A five volume diary series details with vivid description the daily life of residents who lived in Mosul while the city was under ISIS control, and how the militants’ control over the city was both sudden and gradual. The diaries share how the city was already living under a shadow government, a situation that ISIS exploited to gain complete administrative control of the city. The author also shares how the city was purged in waves: first of former allies, and then of Christians. His descriptions show the sad reality that as these purges were happening, residents simply turned away and went on with life. This sense of community betrayal continues to haunt displaced Christians, who wonder if they are truly welcome in their community if their community would not defend them from evil.
01/29/2018 Iraq (The Guardian) – Every day, early in the morning, the former missile scientist would leave his house in Mosul.
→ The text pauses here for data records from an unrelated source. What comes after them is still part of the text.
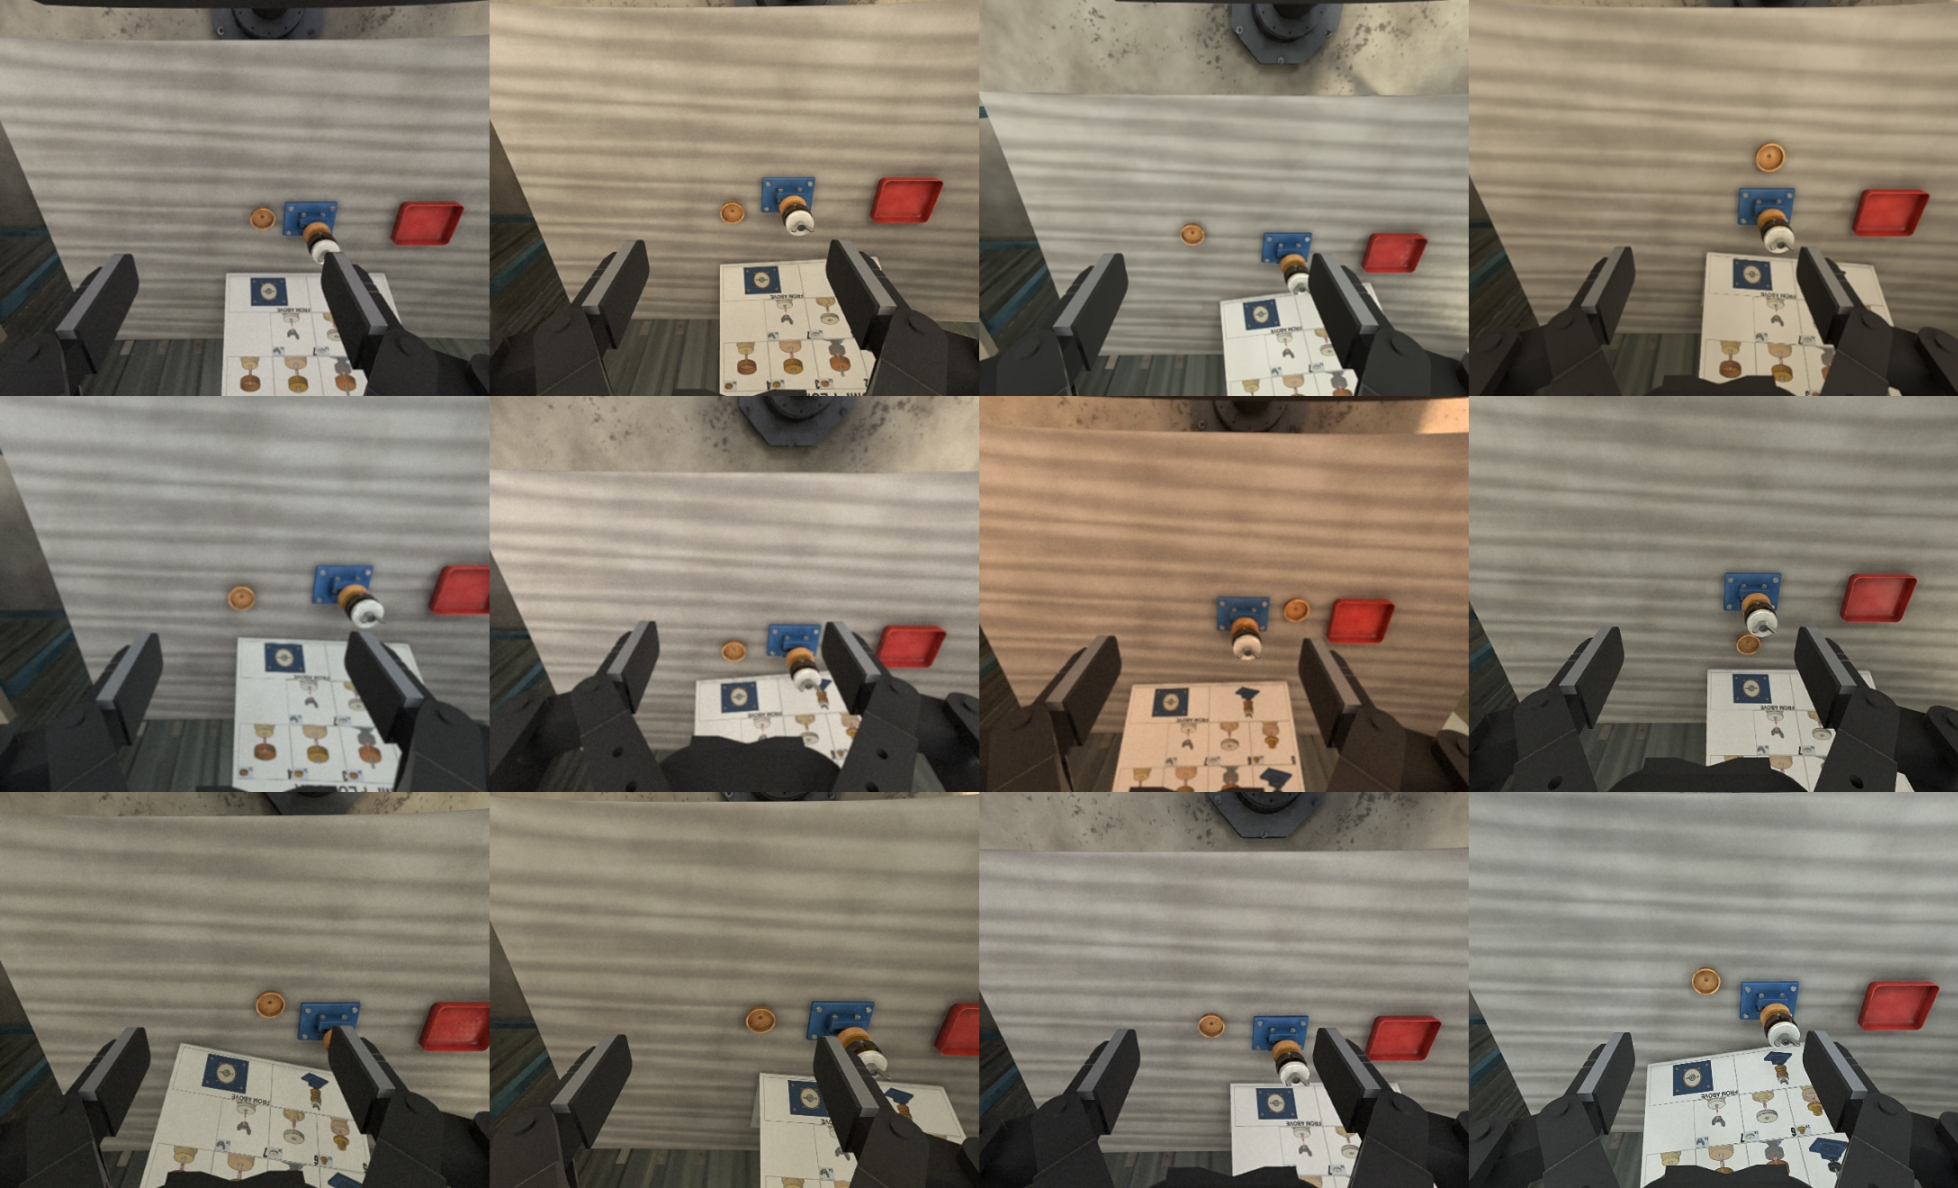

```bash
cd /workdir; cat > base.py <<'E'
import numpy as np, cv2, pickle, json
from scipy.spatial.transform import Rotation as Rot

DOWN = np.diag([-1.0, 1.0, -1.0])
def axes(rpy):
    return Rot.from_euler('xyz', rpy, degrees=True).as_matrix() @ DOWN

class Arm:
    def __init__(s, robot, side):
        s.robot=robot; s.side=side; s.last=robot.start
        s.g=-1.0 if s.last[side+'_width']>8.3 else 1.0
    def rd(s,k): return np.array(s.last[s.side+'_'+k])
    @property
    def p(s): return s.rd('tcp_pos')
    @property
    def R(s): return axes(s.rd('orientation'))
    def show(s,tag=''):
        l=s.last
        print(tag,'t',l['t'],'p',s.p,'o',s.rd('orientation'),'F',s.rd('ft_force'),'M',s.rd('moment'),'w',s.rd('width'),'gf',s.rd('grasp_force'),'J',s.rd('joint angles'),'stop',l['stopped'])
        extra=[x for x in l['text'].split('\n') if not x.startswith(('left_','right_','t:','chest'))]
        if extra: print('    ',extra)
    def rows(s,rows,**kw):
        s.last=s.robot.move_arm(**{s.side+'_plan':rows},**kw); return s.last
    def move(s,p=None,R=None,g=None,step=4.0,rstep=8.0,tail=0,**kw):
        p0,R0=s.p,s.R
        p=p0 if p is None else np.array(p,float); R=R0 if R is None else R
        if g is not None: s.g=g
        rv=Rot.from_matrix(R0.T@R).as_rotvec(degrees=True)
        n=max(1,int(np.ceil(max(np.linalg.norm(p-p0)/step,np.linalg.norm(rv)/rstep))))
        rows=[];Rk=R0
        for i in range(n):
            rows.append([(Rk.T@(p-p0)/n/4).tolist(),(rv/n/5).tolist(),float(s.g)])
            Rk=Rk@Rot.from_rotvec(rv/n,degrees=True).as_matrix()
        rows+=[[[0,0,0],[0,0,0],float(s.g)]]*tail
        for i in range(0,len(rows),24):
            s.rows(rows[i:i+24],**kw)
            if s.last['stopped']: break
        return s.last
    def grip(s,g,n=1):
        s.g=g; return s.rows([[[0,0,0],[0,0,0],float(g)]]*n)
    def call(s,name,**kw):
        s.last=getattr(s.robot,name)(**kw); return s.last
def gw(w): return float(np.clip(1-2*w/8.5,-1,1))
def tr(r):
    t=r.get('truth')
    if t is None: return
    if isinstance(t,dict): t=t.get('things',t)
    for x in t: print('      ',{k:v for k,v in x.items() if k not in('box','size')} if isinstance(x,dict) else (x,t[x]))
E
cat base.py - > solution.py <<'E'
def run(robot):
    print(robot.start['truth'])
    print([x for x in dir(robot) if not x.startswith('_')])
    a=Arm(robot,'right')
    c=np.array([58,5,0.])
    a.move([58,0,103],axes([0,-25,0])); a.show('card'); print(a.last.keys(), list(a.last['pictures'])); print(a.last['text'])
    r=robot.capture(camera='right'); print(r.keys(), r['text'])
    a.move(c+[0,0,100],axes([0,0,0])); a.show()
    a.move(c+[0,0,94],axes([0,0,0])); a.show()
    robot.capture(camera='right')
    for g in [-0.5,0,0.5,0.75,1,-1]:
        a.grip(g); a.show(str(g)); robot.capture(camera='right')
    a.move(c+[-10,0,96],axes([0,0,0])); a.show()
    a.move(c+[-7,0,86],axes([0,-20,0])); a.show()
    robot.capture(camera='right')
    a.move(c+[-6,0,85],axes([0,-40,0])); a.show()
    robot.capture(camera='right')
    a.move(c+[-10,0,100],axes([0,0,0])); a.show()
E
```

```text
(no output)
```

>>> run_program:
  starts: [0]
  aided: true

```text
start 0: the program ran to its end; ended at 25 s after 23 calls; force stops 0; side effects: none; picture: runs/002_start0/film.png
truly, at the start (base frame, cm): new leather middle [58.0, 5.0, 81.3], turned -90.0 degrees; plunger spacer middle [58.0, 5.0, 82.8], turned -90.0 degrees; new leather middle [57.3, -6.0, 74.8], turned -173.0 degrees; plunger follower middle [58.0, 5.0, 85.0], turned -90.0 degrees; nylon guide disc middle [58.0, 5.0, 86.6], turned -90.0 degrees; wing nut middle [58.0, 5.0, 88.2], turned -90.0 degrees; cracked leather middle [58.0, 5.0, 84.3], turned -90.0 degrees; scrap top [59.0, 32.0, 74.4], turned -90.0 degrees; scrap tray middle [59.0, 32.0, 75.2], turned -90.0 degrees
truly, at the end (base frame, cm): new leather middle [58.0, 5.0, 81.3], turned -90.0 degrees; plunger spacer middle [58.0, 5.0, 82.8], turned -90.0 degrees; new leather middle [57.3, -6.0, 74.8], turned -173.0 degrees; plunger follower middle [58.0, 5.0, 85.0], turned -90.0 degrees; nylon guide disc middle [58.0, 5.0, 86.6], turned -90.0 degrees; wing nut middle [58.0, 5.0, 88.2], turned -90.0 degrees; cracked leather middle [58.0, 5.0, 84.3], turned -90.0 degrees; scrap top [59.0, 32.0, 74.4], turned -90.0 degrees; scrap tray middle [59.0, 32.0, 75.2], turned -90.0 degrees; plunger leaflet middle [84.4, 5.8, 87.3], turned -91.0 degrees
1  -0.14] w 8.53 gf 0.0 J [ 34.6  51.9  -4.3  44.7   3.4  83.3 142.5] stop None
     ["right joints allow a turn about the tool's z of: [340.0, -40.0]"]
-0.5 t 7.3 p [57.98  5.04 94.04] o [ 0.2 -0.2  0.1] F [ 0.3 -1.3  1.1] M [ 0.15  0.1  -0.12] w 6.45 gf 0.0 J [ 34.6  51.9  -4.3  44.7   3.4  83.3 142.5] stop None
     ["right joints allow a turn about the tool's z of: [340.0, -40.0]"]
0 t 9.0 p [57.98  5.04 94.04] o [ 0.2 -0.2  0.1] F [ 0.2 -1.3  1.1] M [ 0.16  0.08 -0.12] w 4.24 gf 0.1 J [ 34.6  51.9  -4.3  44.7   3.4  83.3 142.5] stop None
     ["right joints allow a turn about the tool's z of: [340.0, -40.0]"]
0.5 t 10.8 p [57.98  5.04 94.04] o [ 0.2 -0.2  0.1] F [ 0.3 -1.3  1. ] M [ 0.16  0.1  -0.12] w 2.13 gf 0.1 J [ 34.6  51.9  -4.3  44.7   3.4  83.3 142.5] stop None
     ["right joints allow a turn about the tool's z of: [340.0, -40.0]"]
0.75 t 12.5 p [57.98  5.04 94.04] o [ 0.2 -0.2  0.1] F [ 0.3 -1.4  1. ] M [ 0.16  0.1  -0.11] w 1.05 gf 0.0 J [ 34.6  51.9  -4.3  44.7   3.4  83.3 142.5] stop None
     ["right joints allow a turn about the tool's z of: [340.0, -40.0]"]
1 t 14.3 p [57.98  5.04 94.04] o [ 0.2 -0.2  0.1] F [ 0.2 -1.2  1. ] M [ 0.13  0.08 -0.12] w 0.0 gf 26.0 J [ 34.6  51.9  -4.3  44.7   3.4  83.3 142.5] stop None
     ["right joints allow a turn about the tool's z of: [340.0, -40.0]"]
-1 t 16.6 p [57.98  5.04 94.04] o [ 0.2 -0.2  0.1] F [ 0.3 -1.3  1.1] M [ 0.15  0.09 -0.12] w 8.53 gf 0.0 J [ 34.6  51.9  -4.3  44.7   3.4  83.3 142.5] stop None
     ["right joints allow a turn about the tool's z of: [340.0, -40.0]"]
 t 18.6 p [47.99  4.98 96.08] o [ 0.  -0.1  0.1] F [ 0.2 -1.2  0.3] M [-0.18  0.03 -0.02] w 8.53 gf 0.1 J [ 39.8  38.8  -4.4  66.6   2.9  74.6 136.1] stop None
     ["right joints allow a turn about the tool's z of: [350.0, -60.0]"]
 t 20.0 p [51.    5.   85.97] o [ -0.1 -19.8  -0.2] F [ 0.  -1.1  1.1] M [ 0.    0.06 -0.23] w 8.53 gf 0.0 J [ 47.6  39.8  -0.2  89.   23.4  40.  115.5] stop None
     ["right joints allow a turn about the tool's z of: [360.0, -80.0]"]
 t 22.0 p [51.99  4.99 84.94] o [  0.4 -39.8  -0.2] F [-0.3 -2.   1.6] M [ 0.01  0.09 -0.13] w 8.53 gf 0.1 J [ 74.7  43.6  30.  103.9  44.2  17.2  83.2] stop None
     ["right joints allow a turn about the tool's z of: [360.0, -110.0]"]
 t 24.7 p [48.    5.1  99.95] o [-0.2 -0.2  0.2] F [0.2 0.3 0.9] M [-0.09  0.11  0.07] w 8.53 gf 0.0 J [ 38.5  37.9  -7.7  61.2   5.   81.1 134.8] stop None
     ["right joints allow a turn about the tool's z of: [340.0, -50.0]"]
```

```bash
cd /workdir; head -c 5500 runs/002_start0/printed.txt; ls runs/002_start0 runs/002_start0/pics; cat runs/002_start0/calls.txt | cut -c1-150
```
Riding buses, or on foot – he could no longer afford petrol – he’d call on friends, check on his mother or visit his sister’s family. Sometimes he’d hunt for cheap kerosene, or try to score contraband books or cigarettes. Most often, he’d meander aimlessly – a traveller in his own city.
In the evening, he’d sit at his old wooden desk, bent over his notebook, recording the day. Most of what he wrote was banal: the price of tomatoes, a quarrel with his wife. But he also wrote his observations of the remarkable events unfolding in Mosul.
Just as in any totalitarian society, the majority of residents bent their heads and went on with life
“I must live this moment and record it,” reads one entry, from August 2014, two months after the fall of the city. “We live like prisoners serving long jail sentences. Some of us will come out having finished reading dozens of books. Others will be devastated and destroyed.”
By the time he stopped writing, he’d filled five volumes. They are the handwritten diaries of a city under occupation, and a chart of how the Islamic State tried to live up to its name – by running a city.
In the early days of June 2014, the new gunmen were broadly welcomed in Mosul. Unlike the brutal and corrupt Iraqi army, they were polite. They guarded public buildings, prevented looting and dismantled the concrete barricades that choked the city.
“There were no more car bombs, no clashes and no IEDs,” the scientist wrote. “Mosul is at peace finally. They control the streets and people are awestruck. They allow people to leave Mosul, and schools are teaching government curriculums.”
There was some confusion regarding their identity. Were they Sunni tribal revolutionaries? Ba’athist officers from Saddam’s old army? Jihadi militants like al-Qaeda? These different groups had been a fact of life ever since the US-led invasion in 2003. For years, the factions had vied for power in Mosul, seeking legitimacy by waging a ruthless urban guerrilla war – first against the American occupiers, then subsequent Iraqi governments.
Indeed, some were already acting as a kind of shadow government – “taxing” businesses and extorting a percentage from every municipal contract. Those who failed to comply were often kidnapped and shot.